È singolare che «l’armiera», la giovane e inesperta Hannah Gutierrez-Reed, che dopo aver causato altri incidenti e aver lasciato sparare ad alcuni della troupe a dei barattoli con pallottole vere, vietate sui set, avesse lasciato incustodite le armi per raggiungere altri della produzione che erano in sciopero in un’altra località. Basta l’impreparazione e la disattenzione a spiegare le non poche vittime sui set nei milionari set americani?

Anni fa ho girato Nema problema, un film a basso budget sul giornalismo di guerra, in Bosnia, paese che era appena uscito dalla guerra ed era dilaniato da gravi tensioni tra le varie etnie. Avevo scelto di girare sui luoghi veri della guerra, e non tra la cartapesta degli «studios», ma non potevo esportare da Roma alla Bosnia le armi modificate per il cinema. Così durante le riprese ho gestito di persona, considerato che avevo già una ampia esperienza nel documentare guerre, oltre alla regia anche l’utilizzo di diverse armi vere, dai Kalashnikov ai cannoni e alle mitraglie dei Tank T 55 e, per fortuna, sono riuscito ad evitare «una vendetta» che sarebbe stata molto sanguinosa.
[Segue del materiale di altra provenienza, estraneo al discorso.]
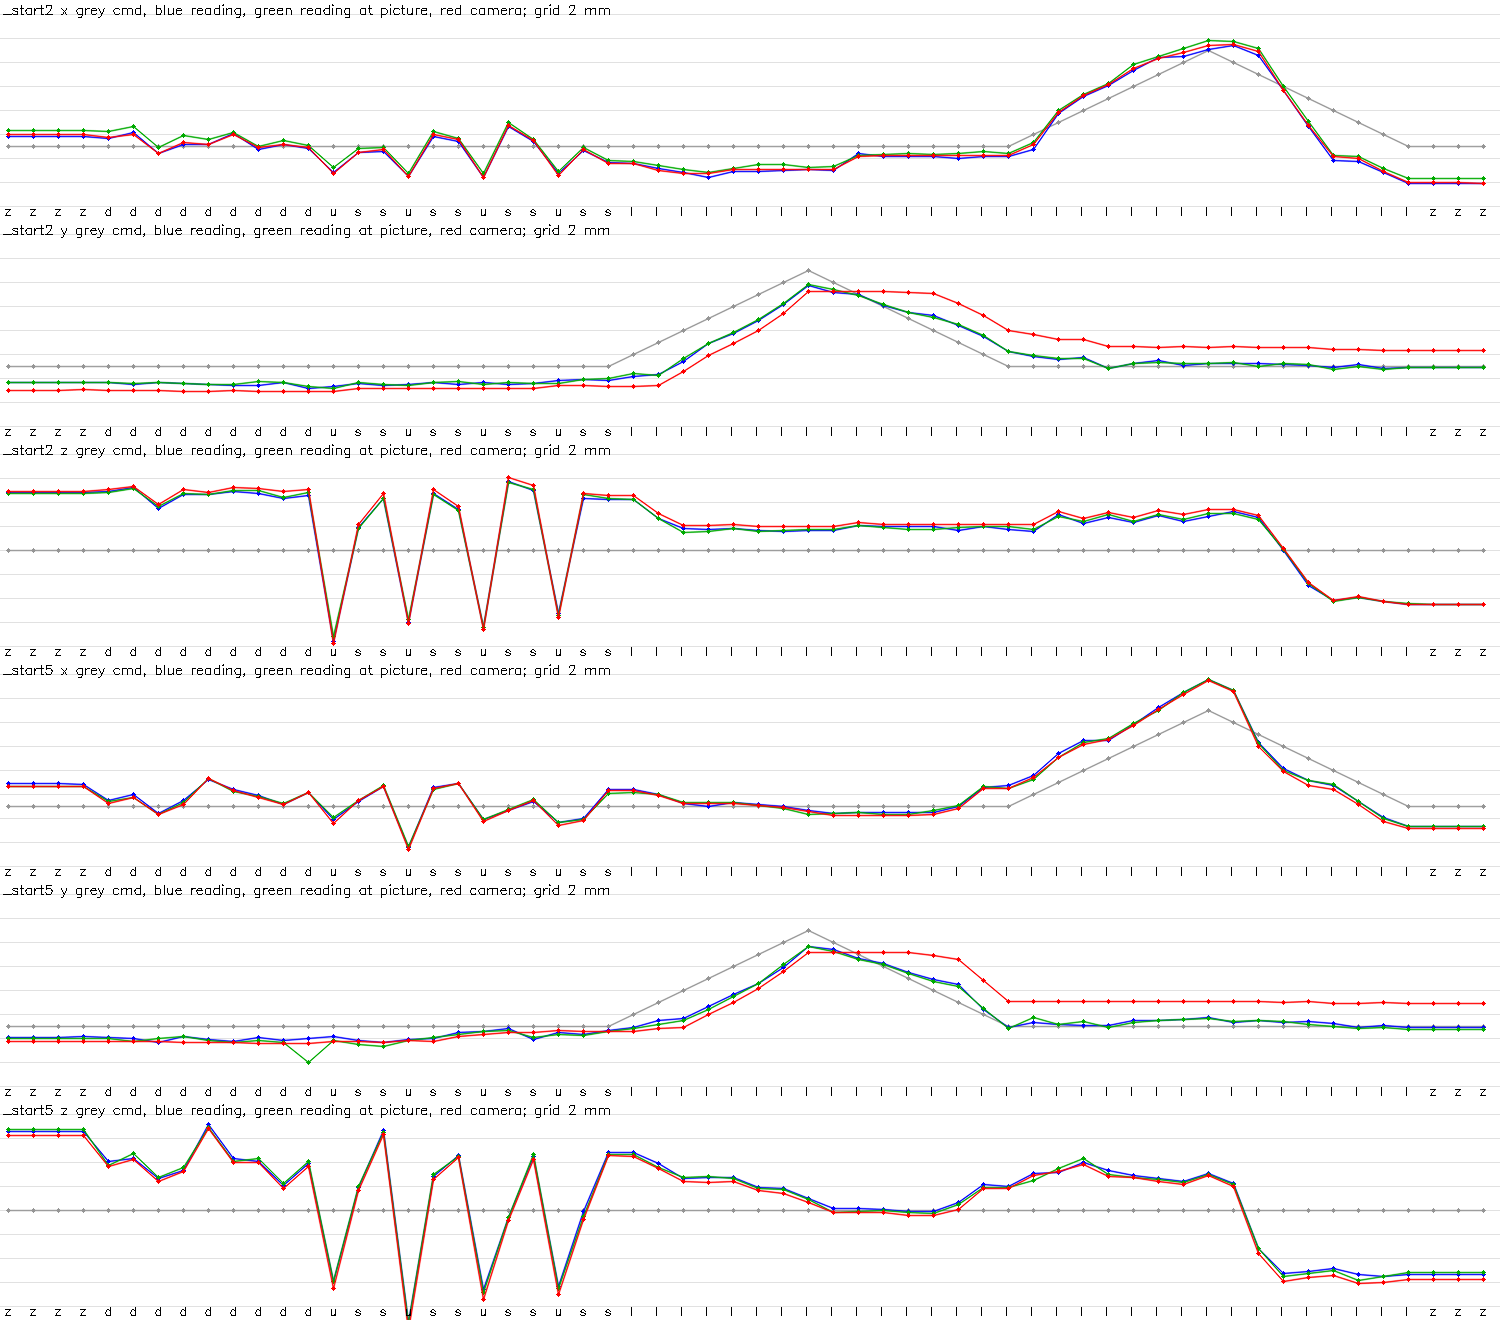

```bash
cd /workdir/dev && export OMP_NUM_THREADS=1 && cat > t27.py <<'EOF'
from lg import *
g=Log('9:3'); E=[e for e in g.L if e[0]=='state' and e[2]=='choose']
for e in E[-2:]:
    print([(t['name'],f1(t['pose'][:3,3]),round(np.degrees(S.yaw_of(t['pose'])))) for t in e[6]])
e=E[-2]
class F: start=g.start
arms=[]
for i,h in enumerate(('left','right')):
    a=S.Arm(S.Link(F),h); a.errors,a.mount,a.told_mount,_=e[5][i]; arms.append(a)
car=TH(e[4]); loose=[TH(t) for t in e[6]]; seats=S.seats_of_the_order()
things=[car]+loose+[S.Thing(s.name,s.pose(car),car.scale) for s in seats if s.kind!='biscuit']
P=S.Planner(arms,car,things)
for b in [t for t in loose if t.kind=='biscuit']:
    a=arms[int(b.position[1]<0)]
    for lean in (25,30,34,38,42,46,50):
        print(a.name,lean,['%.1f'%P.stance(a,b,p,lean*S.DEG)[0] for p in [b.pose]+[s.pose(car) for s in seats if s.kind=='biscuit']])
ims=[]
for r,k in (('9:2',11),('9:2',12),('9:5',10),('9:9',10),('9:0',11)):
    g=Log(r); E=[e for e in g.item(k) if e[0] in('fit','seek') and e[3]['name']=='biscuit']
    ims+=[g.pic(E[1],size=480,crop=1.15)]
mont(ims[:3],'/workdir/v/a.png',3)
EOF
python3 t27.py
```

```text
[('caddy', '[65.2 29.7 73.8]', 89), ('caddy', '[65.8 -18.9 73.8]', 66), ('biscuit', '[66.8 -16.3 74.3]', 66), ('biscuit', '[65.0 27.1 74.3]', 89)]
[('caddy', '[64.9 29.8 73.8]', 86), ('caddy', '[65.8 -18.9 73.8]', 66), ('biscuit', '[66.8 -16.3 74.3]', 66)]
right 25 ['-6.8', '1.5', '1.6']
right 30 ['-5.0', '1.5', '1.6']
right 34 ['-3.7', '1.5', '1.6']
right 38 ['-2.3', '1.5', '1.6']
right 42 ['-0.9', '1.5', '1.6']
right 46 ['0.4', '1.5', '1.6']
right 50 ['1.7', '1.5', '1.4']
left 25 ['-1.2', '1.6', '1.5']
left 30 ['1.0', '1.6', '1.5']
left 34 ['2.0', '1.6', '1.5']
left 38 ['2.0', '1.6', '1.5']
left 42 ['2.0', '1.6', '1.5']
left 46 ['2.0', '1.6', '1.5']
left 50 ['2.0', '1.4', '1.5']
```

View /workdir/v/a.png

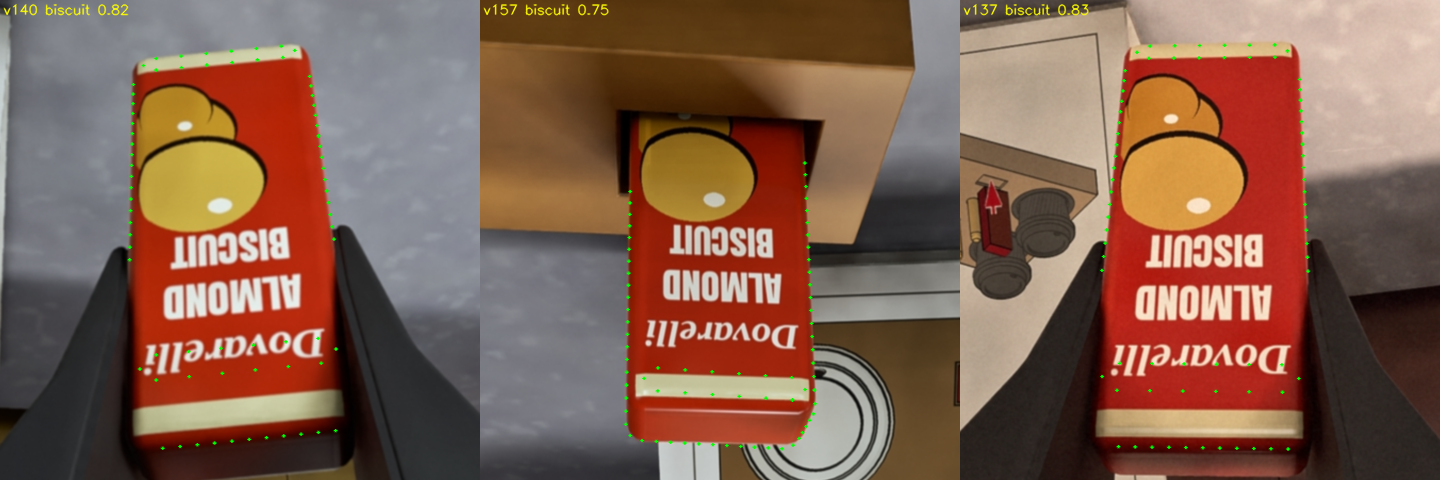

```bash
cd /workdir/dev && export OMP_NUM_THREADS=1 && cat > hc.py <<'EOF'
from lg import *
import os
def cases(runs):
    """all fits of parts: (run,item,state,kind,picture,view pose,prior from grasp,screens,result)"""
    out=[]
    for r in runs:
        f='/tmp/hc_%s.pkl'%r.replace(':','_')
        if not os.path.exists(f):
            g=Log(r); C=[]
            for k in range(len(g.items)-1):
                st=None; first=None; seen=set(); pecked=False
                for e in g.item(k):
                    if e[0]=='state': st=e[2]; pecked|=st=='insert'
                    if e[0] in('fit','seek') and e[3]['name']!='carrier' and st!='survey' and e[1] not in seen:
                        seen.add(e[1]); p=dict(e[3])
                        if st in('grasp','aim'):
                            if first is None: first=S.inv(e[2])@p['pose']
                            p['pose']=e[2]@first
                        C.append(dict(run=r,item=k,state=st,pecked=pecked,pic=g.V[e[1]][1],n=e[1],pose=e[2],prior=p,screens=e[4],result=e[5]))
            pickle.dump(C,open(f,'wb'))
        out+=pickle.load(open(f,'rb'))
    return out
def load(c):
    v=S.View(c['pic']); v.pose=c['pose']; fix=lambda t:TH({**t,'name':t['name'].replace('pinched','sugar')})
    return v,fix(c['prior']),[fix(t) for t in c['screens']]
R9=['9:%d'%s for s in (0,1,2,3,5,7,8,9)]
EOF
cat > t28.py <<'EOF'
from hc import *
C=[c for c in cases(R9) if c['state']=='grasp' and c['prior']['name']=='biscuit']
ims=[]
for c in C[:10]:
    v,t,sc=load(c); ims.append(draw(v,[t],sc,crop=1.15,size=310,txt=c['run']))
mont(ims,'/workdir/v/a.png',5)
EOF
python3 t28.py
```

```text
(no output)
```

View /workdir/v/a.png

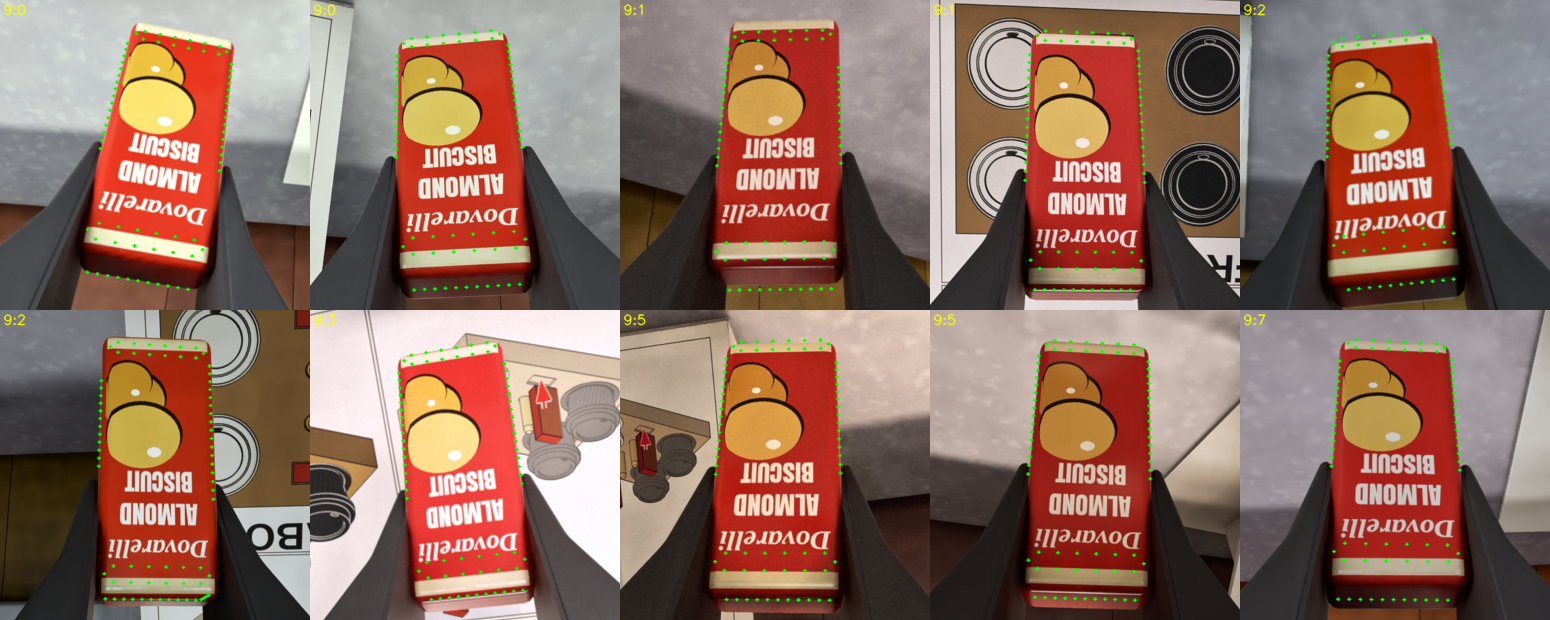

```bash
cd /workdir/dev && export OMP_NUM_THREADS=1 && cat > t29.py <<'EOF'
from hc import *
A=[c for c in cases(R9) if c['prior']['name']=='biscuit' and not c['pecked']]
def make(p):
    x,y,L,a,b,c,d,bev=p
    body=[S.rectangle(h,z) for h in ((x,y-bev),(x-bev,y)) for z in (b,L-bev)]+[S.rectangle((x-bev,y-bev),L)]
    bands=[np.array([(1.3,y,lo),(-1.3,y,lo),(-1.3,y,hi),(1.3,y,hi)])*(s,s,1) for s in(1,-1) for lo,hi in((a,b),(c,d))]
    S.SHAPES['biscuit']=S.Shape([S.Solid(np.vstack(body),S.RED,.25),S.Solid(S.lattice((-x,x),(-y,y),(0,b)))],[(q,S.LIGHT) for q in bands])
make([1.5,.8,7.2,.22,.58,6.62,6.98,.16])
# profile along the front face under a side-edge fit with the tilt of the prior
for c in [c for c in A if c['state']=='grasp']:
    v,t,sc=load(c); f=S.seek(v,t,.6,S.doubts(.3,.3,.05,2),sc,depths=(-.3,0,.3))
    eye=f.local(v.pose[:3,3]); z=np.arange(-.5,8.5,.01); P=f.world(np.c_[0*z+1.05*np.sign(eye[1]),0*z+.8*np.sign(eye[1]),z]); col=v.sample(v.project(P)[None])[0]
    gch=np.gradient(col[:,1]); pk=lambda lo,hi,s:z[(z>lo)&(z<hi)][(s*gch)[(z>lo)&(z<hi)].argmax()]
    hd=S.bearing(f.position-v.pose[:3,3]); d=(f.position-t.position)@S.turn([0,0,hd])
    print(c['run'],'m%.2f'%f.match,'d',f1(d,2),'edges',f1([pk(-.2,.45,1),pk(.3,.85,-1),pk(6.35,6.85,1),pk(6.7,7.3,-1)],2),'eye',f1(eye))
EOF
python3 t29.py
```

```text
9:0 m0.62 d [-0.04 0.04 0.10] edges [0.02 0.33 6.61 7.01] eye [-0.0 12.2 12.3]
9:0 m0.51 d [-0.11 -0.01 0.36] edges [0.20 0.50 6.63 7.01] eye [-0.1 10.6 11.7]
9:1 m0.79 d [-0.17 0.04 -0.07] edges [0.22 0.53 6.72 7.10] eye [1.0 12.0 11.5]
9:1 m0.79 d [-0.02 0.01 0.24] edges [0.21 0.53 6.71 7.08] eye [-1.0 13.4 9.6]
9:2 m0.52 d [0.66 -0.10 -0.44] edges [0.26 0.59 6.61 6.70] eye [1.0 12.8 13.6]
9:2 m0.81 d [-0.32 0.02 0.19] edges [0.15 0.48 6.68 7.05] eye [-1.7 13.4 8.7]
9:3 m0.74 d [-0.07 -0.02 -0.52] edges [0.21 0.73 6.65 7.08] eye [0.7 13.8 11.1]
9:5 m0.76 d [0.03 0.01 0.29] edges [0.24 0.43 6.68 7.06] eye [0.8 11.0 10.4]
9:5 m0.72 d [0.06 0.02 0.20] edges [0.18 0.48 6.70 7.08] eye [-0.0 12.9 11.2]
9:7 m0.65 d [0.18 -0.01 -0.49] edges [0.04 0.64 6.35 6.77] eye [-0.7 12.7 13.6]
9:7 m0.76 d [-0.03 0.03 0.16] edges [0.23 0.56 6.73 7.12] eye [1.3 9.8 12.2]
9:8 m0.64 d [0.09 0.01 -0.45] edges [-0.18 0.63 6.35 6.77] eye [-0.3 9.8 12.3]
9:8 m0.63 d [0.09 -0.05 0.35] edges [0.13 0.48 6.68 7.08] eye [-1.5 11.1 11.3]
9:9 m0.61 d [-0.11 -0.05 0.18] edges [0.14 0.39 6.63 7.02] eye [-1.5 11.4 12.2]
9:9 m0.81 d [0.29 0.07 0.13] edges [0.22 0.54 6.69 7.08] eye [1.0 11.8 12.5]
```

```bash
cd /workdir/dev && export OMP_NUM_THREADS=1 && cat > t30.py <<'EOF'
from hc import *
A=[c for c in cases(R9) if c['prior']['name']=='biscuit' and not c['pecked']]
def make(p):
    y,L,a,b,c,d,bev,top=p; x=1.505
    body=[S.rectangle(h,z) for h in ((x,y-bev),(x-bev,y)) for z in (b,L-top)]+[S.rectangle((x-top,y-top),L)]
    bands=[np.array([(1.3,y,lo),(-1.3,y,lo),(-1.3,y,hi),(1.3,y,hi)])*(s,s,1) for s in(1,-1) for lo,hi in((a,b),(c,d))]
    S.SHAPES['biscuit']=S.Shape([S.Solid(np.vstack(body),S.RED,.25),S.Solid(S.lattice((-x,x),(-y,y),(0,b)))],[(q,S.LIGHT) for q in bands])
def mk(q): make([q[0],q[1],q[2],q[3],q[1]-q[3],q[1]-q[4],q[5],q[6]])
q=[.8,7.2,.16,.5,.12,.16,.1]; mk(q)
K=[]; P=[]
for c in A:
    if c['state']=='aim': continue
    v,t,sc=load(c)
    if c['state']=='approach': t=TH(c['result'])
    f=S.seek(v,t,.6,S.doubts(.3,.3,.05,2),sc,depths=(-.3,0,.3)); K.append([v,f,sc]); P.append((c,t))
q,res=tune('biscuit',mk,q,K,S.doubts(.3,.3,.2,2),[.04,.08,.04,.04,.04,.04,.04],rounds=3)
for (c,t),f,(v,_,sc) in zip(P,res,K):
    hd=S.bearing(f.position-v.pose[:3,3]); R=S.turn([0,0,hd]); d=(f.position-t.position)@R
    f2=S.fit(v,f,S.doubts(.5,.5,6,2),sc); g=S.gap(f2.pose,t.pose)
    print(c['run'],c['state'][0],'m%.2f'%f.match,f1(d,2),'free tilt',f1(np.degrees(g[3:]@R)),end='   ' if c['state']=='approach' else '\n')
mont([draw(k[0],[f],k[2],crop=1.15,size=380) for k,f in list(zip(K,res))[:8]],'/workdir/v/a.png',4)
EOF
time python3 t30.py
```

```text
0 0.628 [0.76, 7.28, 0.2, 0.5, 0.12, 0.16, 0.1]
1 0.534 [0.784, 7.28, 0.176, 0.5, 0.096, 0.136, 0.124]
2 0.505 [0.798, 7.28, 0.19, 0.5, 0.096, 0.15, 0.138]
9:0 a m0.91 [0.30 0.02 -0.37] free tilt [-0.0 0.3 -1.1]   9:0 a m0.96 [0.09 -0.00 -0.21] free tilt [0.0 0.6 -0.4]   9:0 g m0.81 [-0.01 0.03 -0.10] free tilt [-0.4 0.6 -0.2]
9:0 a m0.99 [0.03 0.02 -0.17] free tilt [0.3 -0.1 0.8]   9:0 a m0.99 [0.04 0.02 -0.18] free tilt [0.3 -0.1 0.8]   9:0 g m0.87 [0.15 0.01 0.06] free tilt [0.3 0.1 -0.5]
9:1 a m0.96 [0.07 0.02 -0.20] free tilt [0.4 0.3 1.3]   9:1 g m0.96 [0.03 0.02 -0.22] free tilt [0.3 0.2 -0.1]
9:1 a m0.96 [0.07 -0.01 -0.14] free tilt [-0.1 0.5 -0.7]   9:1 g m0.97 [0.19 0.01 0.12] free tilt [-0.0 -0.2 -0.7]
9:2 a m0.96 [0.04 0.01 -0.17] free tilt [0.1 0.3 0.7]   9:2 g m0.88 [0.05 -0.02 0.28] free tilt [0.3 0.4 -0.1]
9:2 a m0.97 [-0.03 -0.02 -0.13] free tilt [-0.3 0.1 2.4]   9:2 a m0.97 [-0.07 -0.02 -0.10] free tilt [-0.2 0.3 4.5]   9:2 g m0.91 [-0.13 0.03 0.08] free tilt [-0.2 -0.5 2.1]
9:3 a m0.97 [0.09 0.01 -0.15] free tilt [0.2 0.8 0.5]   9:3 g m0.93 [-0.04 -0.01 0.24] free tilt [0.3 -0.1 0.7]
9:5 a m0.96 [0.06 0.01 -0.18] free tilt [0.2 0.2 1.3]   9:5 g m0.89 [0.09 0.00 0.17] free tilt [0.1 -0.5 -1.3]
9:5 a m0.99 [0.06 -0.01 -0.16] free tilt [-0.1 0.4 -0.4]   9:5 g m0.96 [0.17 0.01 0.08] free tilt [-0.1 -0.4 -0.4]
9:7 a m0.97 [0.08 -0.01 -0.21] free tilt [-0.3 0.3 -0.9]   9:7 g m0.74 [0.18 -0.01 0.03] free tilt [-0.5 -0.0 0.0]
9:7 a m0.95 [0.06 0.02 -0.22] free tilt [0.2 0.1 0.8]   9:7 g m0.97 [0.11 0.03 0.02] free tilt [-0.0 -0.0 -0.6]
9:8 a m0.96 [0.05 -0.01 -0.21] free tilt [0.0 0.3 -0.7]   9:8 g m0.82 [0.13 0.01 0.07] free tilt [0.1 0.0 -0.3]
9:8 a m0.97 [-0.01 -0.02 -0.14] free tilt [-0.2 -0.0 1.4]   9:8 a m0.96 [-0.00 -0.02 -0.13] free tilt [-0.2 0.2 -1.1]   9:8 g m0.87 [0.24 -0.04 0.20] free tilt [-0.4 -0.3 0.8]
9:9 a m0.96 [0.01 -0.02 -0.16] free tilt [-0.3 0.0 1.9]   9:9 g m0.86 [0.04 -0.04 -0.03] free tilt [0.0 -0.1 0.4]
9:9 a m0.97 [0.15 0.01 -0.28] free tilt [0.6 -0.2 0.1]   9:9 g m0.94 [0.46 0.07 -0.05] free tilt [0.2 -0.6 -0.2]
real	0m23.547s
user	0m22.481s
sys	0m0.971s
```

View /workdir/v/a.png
La scelta che permise di girare in un territorio difficile anche per la presenza di molte armi nascoste e di continui scontri tra i profughi e chi aveva occupato le case durante la guerra, fu di prendere come comparse, autisti, aiutanti persone di tutte le etnie: serbi, croati e musulmani bosniaci. Confesso che scelsi, per certi incarichi delicati, quelli che pur appartenendo a una delle tre etnie in conflitto si ritenevano ancora «jugoslavi».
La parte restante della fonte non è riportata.